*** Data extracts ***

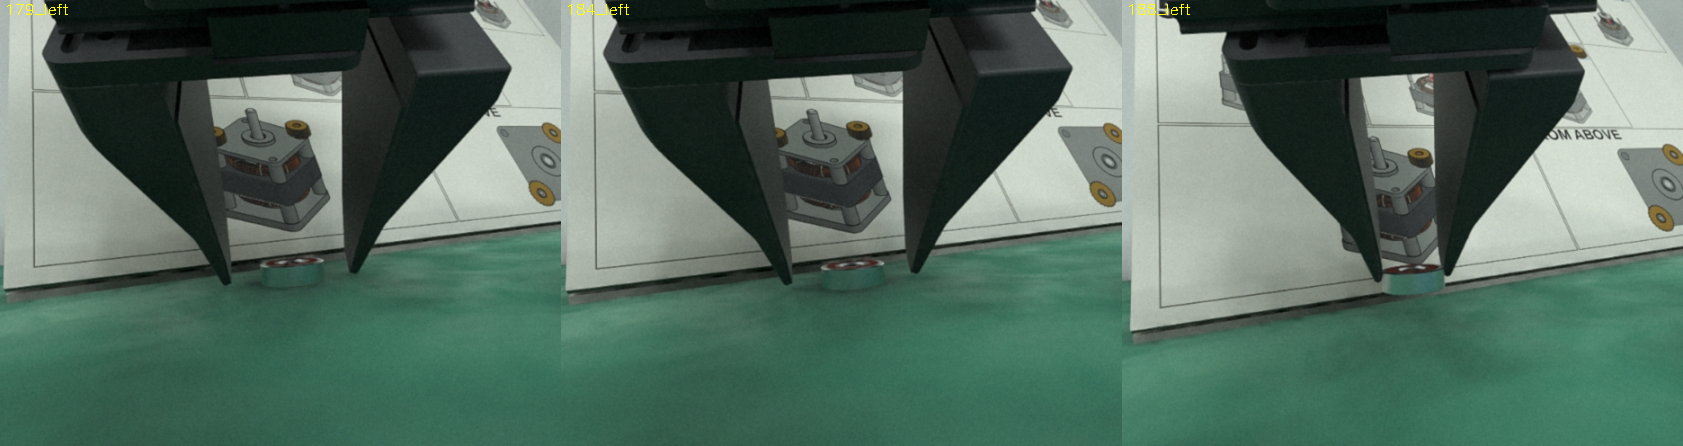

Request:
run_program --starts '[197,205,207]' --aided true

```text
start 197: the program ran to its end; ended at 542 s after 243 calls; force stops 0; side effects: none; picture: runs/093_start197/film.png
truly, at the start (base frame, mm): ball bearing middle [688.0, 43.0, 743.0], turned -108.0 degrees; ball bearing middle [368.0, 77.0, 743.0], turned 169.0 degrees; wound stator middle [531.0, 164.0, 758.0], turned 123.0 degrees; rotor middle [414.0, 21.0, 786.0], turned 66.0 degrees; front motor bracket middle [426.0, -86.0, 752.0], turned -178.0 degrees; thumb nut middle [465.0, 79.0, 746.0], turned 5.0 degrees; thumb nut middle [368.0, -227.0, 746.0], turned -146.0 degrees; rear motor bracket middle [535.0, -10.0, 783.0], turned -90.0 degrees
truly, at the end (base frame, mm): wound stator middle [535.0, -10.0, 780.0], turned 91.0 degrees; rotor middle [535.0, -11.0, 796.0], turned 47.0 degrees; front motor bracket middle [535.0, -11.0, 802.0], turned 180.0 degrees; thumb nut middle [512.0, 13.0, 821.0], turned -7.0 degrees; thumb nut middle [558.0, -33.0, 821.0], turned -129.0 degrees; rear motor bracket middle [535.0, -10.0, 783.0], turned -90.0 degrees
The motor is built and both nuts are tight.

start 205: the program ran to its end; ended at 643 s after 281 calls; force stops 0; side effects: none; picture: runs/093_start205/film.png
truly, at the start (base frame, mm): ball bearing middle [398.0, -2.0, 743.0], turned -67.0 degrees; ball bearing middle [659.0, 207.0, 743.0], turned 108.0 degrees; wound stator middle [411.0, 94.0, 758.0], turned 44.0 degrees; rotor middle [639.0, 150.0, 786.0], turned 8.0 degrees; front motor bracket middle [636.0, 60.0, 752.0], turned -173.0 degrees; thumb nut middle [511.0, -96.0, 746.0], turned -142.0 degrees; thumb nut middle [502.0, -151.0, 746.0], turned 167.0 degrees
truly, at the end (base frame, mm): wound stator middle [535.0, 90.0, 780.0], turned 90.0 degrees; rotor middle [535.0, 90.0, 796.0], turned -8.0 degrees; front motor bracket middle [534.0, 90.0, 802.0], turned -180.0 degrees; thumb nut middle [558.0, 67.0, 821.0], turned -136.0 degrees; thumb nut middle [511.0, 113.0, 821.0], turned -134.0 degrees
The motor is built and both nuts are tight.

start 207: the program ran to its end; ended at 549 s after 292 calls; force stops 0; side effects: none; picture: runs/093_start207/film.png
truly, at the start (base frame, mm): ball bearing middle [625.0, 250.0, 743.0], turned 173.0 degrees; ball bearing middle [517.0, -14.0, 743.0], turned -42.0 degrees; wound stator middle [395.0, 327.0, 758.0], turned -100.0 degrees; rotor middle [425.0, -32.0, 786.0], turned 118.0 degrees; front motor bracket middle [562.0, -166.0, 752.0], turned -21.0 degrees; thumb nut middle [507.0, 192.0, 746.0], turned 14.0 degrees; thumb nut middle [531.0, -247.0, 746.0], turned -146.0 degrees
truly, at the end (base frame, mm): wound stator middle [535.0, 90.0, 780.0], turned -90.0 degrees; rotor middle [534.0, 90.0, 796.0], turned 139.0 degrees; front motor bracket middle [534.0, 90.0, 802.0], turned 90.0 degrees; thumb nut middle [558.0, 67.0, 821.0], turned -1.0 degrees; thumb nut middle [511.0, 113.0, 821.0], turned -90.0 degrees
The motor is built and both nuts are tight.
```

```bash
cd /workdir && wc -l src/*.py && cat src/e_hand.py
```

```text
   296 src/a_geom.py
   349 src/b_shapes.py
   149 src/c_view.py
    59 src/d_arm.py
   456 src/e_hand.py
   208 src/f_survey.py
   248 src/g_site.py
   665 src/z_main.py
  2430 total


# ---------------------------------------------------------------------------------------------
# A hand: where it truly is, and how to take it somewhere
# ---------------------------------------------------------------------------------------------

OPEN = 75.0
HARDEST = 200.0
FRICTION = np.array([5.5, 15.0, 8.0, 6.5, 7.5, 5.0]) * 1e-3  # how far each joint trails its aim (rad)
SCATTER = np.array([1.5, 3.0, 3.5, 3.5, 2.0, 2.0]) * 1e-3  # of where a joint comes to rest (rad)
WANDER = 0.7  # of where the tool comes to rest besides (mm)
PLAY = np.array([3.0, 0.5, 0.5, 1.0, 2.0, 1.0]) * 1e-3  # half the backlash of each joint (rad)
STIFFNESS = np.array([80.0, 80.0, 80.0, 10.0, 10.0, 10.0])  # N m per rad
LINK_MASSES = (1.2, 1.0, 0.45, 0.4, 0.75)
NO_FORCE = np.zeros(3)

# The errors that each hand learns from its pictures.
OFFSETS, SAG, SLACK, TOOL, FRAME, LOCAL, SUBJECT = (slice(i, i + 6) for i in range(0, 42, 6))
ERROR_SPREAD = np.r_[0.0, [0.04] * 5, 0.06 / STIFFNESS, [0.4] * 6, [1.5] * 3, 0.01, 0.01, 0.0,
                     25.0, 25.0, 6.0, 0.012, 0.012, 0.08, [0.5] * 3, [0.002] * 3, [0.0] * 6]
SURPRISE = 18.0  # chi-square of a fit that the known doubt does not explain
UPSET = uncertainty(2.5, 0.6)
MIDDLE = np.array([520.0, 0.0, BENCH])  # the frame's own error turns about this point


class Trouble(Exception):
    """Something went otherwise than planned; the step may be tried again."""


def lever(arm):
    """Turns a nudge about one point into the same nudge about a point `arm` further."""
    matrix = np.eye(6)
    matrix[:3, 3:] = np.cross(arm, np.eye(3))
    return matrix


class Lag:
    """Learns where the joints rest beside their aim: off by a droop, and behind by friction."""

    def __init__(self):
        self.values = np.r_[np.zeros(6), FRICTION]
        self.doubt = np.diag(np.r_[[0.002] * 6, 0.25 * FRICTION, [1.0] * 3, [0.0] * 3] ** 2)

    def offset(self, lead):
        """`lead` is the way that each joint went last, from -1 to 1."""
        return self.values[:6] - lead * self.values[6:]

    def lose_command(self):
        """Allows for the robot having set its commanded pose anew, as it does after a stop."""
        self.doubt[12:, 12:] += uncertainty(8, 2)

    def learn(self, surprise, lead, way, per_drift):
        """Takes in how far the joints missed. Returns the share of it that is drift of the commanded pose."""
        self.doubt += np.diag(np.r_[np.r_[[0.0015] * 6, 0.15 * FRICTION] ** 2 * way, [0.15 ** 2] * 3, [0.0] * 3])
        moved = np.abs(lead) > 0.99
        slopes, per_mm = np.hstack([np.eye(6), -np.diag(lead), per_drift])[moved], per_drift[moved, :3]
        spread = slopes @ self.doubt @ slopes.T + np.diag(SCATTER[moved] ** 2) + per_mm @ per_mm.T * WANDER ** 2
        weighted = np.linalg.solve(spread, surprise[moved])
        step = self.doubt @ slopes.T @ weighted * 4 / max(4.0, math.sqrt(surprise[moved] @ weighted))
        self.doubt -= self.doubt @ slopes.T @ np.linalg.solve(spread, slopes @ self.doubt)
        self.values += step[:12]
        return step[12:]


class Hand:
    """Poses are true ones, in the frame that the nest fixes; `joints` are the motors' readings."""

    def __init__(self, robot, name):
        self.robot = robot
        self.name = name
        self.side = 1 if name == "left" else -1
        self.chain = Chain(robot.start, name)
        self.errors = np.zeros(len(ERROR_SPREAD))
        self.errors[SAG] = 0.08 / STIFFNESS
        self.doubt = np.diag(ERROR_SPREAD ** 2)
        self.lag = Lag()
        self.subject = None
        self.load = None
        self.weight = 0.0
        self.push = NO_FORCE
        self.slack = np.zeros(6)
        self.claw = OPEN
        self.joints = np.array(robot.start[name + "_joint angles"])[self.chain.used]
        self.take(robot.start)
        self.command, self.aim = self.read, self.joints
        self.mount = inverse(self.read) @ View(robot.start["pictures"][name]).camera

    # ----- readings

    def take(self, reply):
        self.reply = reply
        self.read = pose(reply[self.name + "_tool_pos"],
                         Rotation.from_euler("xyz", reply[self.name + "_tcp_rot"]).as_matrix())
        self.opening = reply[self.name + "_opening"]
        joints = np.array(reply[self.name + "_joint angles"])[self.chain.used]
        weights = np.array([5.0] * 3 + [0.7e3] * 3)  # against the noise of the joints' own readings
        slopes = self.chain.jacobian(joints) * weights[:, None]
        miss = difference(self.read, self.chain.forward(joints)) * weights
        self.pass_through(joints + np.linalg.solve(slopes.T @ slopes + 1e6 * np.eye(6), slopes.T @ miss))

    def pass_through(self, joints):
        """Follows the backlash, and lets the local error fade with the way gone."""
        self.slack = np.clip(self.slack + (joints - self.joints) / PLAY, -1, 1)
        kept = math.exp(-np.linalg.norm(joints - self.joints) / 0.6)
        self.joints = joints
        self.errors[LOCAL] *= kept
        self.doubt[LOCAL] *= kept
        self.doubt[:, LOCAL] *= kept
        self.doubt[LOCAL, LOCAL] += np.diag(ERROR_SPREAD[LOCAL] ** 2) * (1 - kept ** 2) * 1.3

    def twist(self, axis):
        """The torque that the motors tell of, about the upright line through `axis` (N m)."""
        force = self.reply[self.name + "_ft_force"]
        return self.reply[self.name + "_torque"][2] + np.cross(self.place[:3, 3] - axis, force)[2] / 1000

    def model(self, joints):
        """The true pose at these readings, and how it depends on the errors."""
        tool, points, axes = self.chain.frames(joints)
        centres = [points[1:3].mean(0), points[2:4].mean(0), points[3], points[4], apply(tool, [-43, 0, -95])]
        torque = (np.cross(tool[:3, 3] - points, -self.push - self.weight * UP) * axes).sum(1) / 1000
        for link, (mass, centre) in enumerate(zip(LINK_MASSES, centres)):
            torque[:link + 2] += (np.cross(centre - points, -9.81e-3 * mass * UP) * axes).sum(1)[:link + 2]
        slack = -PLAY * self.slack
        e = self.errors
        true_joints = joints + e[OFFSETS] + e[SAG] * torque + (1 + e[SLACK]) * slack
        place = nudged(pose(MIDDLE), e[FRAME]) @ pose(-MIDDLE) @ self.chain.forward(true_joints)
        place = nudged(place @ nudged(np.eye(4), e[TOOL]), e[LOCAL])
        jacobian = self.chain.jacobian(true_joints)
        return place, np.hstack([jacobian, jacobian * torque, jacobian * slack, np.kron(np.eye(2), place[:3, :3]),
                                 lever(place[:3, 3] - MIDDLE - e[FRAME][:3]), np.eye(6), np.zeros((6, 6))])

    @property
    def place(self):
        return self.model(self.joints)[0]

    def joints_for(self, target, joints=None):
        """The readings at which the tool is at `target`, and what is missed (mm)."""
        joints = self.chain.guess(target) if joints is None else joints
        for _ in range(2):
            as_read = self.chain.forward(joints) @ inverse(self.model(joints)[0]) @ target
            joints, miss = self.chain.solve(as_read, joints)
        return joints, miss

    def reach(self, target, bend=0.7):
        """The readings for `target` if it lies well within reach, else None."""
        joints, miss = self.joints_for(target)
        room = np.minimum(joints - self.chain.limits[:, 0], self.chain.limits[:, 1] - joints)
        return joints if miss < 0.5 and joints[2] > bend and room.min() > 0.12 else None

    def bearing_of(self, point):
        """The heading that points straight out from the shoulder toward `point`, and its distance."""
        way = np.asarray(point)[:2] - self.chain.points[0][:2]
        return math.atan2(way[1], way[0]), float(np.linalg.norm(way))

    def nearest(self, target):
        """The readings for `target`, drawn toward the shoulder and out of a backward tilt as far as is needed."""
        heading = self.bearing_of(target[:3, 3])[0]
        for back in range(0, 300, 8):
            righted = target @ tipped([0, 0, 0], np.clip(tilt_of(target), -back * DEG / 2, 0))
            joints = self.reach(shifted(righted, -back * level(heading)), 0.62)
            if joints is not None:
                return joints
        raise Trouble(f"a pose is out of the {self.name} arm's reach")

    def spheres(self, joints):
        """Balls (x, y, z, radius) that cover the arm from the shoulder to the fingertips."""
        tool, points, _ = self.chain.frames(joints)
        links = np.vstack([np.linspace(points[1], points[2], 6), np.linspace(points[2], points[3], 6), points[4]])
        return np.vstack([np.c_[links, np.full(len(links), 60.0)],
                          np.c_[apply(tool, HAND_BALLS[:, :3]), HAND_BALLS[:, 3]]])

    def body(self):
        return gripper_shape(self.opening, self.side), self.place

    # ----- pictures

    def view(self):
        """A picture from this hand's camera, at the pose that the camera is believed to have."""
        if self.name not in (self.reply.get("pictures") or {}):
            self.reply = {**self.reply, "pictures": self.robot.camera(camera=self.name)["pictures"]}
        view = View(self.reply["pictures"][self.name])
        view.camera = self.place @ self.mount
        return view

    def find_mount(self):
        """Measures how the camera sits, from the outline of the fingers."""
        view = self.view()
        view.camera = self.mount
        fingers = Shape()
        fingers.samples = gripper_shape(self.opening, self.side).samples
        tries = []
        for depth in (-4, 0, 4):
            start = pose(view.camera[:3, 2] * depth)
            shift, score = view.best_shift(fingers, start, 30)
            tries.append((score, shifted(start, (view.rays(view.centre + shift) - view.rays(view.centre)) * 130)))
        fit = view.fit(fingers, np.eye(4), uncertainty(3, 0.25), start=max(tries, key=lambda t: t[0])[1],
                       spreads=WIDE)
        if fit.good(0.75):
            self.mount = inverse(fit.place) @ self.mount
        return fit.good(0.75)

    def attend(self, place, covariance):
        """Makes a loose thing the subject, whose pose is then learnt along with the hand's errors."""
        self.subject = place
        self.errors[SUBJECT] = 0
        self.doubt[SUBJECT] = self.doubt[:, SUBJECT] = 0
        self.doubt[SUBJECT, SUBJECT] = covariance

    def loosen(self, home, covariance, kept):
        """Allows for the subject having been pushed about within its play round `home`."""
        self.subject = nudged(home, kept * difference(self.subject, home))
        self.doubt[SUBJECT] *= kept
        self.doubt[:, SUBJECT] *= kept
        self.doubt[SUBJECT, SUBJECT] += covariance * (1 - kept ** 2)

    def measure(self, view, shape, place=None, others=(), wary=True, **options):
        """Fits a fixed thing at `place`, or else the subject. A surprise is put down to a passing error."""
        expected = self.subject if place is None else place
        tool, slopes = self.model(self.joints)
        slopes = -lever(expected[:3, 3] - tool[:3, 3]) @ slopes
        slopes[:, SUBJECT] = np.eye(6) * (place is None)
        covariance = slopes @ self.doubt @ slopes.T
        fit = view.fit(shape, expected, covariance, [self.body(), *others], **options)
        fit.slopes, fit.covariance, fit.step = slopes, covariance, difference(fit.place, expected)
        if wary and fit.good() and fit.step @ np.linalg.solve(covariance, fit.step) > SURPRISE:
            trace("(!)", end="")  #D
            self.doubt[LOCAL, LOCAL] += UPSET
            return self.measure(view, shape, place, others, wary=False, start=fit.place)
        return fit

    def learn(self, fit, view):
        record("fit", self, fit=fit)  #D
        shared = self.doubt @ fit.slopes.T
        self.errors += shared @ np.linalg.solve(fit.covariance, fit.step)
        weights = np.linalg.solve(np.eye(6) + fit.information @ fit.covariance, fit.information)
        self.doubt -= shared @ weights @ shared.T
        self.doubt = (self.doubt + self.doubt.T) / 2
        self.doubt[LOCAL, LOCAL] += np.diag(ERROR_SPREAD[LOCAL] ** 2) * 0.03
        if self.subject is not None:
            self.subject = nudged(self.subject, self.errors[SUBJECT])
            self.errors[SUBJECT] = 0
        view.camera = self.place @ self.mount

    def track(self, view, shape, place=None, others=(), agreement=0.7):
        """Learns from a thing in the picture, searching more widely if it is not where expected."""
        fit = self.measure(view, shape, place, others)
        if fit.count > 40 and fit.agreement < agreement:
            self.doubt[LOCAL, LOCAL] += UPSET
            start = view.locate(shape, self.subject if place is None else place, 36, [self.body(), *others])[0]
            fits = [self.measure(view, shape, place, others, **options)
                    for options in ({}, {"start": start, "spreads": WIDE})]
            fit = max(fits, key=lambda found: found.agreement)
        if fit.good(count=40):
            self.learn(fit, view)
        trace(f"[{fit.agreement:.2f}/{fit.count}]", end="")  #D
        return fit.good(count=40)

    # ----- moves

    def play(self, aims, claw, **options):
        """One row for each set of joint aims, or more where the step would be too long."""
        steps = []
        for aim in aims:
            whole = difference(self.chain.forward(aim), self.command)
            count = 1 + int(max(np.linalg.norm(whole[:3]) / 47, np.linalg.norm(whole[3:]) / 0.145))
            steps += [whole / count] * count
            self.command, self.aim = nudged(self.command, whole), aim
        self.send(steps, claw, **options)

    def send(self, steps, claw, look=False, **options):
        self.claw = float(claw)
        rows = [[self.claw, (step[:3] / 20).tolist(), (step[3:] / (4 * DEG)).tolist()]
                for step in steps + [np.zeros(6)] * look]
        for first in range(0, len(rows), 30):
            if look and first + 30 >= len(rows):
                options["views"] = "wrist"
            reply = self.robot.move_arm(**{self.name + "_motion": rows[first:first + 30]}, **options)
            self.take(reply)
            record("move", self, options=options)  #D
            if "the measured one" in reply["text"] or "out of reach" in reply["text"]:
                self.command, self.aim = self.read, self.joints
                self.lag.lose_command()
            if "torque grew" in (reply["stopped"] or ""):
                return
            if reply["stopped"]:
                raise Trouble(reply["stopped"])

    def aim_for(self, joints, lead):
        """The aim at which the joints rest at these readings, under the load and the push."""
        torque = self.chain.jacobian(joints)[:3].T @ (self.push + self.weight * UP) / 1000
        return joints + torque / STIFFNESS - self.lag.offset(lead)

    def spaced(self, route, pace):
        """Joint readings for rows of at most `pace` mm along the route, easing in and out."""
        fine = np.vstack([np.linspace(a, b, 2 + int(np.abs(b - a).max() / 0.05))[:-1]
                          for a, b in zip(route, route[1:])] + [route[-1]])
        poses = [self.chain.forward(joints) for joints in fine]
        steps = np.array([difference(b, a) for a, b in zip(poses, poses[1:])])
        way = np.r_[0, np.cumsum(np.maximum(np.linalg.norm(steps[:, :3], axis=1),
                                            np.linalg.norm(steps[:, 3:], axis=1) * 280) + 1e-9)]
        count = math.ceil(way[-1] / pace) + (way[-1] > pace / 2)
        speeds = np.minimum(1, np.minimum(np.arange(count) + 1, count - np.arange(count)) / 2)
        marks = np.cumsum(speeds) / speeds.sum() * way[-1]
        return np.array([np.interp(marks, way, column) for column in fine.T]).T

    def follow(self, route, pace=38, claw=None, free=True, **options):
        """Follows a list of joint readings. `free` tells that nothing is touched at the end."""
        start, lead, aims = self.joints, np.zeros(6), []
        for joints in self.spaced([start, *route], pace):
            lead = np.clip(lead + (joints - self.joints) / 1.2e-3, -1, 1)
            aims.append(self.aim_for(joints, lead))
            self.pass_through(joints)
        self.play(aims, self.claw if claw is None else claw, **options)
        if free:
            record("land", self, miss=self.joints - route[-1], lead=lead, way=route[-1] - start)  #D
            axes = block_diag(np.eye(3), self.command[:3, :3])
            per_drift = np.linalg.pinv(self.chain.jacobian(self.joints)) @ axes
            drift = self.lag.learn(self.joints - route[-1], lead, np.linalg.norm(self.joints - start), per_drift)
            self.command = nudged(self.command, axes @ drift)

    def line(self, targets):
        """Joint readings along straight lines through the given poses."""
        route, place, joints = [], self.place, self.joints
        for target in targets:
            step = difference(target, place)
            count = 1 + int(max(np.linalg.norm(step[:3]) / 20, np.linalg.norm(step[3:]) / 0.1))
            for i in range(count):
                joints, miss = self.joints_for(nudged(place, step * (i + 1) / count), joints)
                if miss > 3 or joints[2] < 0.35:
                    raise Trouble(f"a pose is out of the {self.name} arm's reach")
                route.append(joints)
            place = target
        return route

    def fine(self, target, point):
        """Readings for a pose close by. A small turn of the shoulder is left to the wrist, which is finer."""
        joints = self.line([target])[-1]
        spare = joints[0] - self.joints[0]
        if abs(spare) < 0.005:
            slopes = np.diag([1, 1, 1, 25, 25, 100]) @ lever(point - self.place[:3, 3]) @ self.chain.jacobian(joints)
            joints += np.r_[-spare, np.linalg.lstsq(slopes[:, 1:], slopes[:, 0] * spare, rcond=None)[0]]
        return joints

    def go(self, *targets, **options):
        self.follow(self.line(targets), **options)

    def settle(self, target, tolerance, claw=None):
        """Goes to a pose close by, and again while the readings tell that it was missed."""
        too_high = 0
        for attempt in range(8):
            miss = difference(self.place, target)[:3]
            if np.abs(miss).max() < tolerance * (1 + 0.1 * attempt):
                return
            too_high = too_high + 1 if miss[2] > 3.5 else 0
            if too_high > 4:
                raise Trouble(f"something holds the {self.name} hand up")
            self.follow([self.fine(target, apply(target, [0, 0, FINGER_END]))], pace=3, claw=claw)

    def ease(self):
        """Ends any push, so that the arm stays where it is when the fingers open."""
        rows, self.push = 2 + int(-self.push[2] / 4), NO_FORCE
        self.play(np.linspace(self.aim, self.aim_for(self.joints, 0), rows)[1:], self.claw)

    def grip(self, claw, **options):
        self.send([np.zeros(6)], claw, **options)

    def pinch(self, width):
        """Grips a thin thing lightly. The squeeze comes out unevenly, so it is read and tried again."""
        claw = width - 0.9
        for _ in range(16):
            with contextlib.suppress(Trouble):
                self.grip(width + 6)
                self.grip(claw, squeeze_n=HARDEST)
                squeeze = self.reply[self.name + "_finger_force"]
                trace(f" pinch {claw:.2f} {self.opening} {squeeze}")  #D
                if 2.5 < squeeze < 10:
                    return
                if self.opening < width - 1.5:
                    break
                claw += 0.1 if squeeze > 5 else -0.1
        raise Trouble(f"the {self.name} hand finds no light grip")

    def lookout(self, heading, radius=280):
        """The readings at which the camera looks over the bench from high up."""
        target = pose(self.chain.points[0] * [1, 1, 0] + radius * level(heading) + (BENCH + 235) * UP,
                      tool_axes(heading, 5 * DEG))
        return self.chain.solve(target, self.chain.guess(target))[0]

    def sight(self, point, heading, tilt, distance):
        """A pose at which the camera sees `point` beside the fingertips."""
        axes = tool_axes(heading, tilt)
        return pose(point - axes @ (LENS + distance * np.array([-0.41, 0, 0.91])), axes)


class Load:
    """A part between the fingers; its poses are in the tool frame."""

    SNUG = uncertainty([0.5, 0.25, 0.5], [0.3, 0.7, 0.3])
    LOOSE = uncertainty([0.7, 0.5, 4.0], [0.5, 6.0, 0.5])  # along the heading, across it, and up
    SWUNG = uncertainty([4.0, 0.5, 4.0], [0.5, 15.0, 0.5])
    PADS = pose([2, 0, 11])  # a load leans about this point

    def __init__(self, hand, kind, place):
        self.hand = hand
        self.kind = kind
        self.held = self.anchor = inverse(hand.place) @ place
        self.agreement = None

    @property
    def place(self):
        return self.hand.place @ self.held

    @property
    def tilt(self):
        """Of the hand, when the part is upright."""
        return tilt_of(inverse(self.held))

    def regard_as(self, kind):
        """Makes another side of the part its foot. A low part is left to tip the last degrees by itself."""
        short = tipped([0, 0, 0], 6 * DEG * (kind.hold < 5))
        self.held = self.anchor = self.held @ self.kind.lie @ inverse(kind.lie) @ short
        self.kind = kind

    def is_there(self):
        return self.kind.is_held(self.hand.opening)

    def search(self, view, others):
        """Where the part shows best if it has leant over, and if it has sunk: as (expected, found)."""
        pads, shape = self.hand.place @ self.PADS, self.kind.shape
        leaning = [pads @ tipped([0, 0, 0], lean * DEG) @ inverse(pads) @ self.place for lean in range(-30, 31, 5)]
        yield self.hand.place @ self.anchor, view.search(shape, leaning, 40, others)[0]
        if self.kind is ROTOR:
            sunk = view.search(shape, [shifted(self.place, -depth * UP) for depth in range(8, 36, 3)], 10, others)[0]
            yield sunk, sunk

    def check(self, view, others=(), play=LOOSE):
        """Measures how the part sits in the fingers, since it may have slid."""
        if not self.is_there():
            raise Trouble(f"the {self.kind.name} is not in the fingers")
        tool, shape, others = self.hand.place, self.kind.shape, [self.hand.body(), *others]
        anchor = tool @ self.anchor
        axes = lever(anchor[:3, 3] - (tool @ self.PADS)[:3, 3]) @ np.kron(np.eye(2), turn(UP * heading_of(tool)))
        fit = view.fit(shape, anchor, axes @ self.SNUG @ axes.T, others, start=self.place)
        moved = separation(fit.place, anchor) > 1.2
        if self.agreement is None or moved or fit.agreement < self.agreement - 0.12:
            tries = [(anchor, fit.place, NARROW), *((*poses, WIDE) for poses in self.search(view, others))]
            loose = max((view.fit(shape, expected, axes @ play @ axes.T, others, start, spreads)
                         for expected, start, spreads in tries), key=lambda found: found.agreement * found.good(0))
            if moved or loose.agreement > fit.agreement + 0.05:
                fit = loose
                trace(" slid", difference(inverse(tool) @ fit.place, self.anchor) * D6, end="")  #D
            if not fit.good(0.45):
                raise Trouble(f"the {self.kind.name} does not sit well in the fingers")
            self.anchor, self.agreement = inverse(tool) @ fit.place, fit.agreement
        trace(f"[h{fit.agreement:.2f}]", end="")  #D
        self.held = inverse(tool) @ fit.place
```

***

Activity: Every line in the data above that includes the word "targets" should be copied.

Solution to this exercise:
    def line(self, targets):
        for target in targets:
    def go(self, *targets, **options):
        self.follow(self.line(targets), **options)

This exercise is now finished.